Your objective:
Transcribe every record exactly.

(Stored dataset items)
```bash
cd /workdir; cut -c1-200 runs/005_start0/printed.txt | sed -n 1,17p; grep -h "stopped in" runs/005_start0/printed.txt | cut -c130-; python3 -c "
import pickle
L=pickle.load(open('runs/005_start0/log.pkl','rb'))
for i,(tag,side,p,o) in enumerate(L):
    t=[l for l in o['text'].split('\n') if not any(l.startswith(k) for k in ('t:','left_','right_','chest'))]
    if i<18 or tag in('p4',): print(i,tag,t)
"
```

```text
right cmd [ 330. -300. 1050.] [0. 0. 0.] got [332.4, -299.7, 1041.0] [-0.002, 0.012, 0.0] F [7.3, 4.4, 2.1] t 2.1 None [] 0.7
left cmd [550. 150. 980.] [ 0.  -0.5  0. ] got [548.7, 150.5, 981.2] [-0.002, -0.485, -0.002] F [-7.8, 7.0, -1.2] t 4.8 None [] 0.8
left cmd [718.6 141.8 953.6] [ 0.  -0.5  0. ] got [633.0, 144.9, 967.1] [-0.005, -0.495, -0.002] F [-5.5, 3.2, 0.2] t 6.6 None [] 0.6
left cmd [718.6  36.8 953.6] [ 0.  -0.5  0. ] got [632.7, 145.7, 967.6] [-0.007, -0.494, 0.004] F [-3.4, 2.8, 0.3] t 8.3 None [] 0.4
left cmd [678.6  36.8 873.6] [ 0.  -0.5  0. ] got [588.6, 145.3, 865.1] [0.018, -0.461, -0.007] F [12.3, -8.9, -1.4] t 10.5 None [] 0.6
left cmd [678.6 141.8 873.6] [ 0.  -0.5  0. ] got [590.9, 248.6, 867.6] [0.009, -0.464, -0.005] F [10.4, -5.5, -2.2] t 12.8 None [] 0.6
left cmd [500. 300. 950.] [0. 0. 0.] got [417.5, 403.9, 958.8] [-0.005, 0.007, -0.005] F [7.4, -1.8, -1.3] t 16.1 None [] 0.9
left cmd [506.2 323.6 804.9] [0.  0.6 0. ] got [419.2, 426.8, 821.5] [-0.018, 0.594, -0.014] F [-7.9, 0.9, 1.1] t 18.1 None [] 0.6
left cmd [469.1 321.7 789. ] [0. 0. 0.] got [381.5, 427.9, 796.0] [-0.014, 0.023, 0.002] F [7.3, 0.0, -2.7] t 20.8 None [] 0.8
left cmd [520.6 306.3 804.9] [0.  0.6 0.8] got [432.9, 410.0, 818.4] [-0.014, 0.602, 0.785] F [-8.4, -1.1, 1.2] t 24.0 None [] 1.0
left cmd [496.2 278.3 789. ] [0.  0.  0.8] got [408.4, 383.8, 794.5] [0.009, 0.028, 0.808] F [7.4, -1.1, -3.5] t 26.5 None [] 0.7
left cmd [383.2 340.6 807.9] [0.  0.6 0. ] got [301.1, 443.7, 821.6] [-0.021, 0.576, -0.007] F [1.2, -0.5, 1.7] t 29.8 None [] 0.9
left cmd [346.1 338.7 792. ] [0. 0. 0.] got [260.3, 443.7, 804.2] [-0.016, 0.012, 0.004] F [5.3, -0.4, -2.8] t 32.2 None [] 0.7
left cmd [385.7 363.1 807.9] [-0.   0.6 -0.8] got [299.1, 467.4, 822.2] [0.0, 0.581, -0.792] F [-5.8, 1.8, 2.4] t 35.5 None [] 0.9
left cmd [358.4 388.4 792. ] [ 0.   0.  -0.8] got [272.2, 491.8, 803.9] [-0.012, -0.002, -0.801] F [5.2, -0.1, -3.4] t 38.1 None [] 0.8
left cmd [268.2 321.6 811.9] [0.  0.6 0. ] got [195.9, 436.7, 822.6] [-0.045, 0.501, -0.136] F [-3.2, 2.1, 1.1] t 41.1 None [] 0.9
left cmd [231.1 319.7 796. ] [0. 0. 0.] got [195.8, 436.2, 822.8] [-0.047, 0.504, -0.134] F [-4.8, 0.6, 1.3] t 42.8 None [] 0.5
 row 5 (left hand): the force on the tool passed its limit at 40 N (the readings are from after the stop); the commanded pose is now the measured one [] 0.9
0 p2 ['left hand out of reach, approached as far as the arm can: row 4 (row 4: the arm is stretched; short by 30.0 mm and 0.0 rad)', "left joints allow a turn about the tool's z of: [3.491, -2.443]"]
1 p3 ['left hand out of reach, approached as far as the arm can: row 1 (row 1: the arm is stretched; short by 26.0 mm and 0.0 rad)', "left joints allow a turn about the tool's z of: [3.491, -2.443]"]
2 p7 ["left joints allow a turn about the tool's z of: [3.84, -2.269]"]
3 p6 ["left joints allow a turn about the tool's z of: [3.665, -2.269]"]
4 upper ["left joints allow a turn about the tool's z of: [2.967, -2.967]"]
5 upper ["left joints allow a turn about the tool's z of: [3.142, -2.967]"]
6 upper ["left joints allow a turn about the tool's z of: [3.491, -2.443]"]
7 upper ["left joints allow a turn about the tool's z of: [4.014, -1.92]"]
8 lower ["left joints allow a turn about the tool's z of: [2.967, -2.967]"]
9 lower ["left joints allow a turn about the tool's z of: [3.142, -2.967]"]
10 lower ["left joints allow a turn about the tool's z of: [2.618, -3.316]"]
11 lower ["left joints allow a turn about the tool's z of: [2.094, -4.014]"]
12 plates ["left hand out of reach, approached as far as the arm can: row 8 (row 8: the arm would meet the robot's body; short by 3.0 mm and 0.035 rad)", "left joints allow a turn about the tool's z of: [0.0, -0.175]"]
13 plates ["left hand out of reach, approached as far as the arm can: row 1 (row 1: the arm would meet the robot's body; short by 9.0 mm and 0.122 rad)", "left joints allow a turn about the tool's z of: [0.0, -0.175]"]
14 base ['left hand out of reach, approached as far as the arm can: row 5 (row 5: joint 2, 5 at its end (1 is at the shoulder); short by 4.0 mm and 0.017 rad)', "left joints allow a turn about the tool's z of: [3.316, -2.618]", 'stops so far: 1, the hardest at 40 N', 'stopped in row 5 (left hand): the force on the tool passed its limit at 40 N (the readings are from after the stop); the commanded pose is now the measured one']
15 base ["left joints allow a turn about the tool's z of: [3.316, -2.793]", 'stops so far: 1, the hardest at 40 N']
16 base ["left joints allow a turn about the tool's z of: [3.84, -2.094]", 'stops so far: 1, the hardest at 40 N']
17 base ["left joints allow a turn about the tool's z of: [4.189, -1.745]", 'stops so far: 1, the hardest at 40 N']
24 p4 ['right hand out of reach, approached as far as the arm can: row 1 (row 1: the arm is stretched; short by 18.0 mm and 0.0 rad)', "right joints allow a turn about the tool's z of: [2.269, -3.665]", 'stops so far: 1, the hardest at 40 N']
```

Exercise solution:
```bash
cd /workdir; cut -c1-200 runs/005_start0/printed.txt | sed -n 1,17p; grep -h "stopped in" runs/005_start0/printed.txt | cut -c130-; python3 -c "
import pickle
L=pickle.load(open('runs/005_start0/log.pkl','rb'))
for i,(tag,side,p,o) in enumerate(L):
    t=[l for l in o['text'].split('\n') if not any(l.startswith(k) for k in ('t:','left_','right_','chest'))]
    if i<18 or tag in('p4',): print(i,tag,t)
"
```

```text
right cmd [ 330. -300. 1050.] [0. 0. 0.] got [332.4, -299.7, 1041.0] [-0.002, 0.012, 0.0] F [7.3, 4.4, 2.1] t 2.1 None [] 0.7
left cmd [550. 150. 980.] [ 0.  -0.5  0. ] got [548.7, 150.5, 981.2] [-0.002, -0.485, -0.002] F [-7.8, 7.0, -1.2] t 4.8 None [] 0.8
left cmd [718.6 141.8 953.6] [ 0.  -0.5  0. ] got [633.0, 144.9, 967.1] [-0.005, -0.495, -0.002] F [-5.5, 3.2, 0.2] t 6.6 None [] 0.6
left cmd [718.6  36.8 953.6] [ 0.  -0.5  0. ] got [632.7, 145.7, 967.6] [-0.007, -0.494, 0.004] F [-3.4, 2.8, 0.3] t 8.3 None [] 0.4
left cmd [678.6  36.8 873.6] [ 0.  -0.5  0. ] got [588.6, 145.3, 865.1] [0.018, -0.461, -0.007] F [12.3, -8.9, -1.4] t 10.5 None [] 0.6
left cmd [678.6 141.8 873.6] [ 0.  -0.5  0. ] got [590.9, 248.6, 867.6] [0.009, -0.464, -0.005] F [10.4, -5.5, -2.2] t 12.8 None [] 0.6
left cmd [500. 300. 950.] [0. 0. 0.] got [417.5, 403.9, 958.8] [-0.005, 0.007, -0.005] F [7.4, -1.8, -1.3] t 16.1 None [] 0.9
left cmd [506.2 323.6 804.9] [0.  0.6 0. ] got [419.2, 426.8, 821.5] [-0.018, 0.594, -0.014] F [-7.9, 0.9, 1.1] t 18.1 None [] 0.6
left cmd [469.1 321.7 789. ] [0. 0. 0.] got [381.5, 427.9, 796.0] [-0.014, 0.023, 0.002] F [7.3, 0.0, -2.7] t 20.8 None [] 0.8
left cmd [520.6 306.3 804.9] [0.  0.6 0.8] got [432.9, 410.0, 818.4] [-0.014, 0.602, 0.785] F [-8.4, -1.1, 1.2] t 24.0 None [] 1.0
left cmd [496.2 278.3 789. ] [0.  0.  0.8] got [408.4, 383.8, 794.5] [0.009, 0.028, 0.808] F [7.4, -1.1, -3.5] t 26.5 None [] 0.7
left cmd [383.2 340.6 807.9] [0.  0.6 0. ] got [301.1, 443.7, 821.6] [-0.021, 0.576, -0.007] F [1.2, -0.5, 1.7] t 29.8 None [] 0.9
left cmd [346.1 338.7 792. ] [0. 0. 0.] got [260.3, 443.7, 804.2] [-0.016, 0.012, 0.004] F [5.3, -0.4, -2.8] t 32.2 None [] 0.7
left cmd [385.7 363.1 807.9] [-0.   0.6 -0.8] got [299.1, 467.4, 822.2] [0.0, 0.581, -0.792] F [-5.8, 1.8, 2.4] t 35.5 None [] 0.9
left cmd [358.4 388.4 792. ] [ 0.   0.  -0.8] got [272.2, 491.8, 803.9] [-0.012, -0.002, -0.801] F [5.2, -0.1, -3.4] t 38.1 None [] 0.8
left cmd [268.2 321.6 811.9] [0.  0.6 0. ] got [195.9, 436.7, 822.6] [-0.045, 0.501, -0.136] F [-3.2, 2.1, 1.1] t 41.1 None [] 0.9
left cmd [231.1 319.7 796. ] [0. 0. 0.] got [195.8, 436.2, 822.8] [-0.047, 0.504, -0.134] F [-4.8, 0.6, 1.3] t 42.8 None [] 0.5
 row 5 (left hand): the force on the tool passed its limit at 40 N (the readings are from after the stop); the commanded pose is now the measured one [] 0.9
0 p2 ['left hand out of reach, approached as far as the arm can: row 4 (row 4: the arm is stretched; short by 30.0 mm and 0.0 rad)', "left joints allow a turn about the tool's z of: [3.491, -2.443]"]
1 p3 ['left hand out of reach, approached as far as the arm can: row 1 (row 1: the arm is stretched; short by 26.0 mm and 0.0 rad)', "left joints allow a turn about the tool's z of: [3.491, -2.443]"]
2 p7 ["left joints allow a turn about the tool's z of: [3.84, -2.269]"]
3 p6 ["left joints allow a turn about the tool's z of: [3.665, -2.269]"]
4 upper ["left joints allow a turn about the tool's z of: [2.967, -2.967]"]
5 upper ["left joints allow a turn about the tool's z of: [3.142, -2.967]"]
6 upper ["left joints allow a turn about the tool's z of: [3.491, -2.443]"]
7 upper ["left joints allow a turn about the tool's z of: [4.014, -1.92]"]
8 lower ["left joints allow a turn about the tool's z of: [2.967, -2.967]"]
9 lower ["left joints allow a turn about the tool's z of: [3.142, -2.967]"]
10 lower ["left joints allow a turn about the tool's z of: [2.618, -3.316]"]
11 lower ["left joints allow a turn about the tool's z of: [2.094, -4.014]"]
12 plates ["left hand out of reach, approached as far as the arm can: row 8 (row 8: the arm would meet the robot's body; short by 3.0 mm and 0.035 rad)", "left joints allow a turn about the tool's z of: [0.0, -0.175]"]
13 plates ["left hand out of reach, approached as far as the arm can: row 1 (row 1: the arm would meet the robot's body; short by 9.0 mm and 0.122 rad)", "left joints allow a turn about the tool's z of: [0.0, -0.175]"]
14 base ['left hand out of reach, approached as far as the arm can: row 5 (row 5: joint 2, 5 at its end (1 is at the shoulder); short by 4.0 mm and 0.017 rad)', "left joints allow a turn about the tool's z of: [3.316, -2.618]", 'stops so far: 1, the hardest at 40 N', 'stopped in row 5 (left hand): the force on the tool passed its limit at 40 N (the readings are from after the stop); the commanded pose is now the measured one']
15 base ["left joints allow a turn about the tool's z of: [3.316, -2.793]", 'stops so far: 1, the hardest at 40 N']
16 base ["left joints allow a turn about the tool's z of: [3.84, -2.094]", 'stops so far: 1, the hardest at 40 N']
17 base ["left joints allow a turn about the tool's z of: [4.189, -1.745]", 'stops so far: 1, the hardest at 40 N']
24 p4 ['right hand out of reach, approached as far as the arm can: row 1 (row 1: the arm is stretched; short by 18.0 mm and 0.0 rad)', "right joints allow a turn about the tool's z of: [2.269, -3.665]", 'stops so far: 1, the hardest at 40 N']
```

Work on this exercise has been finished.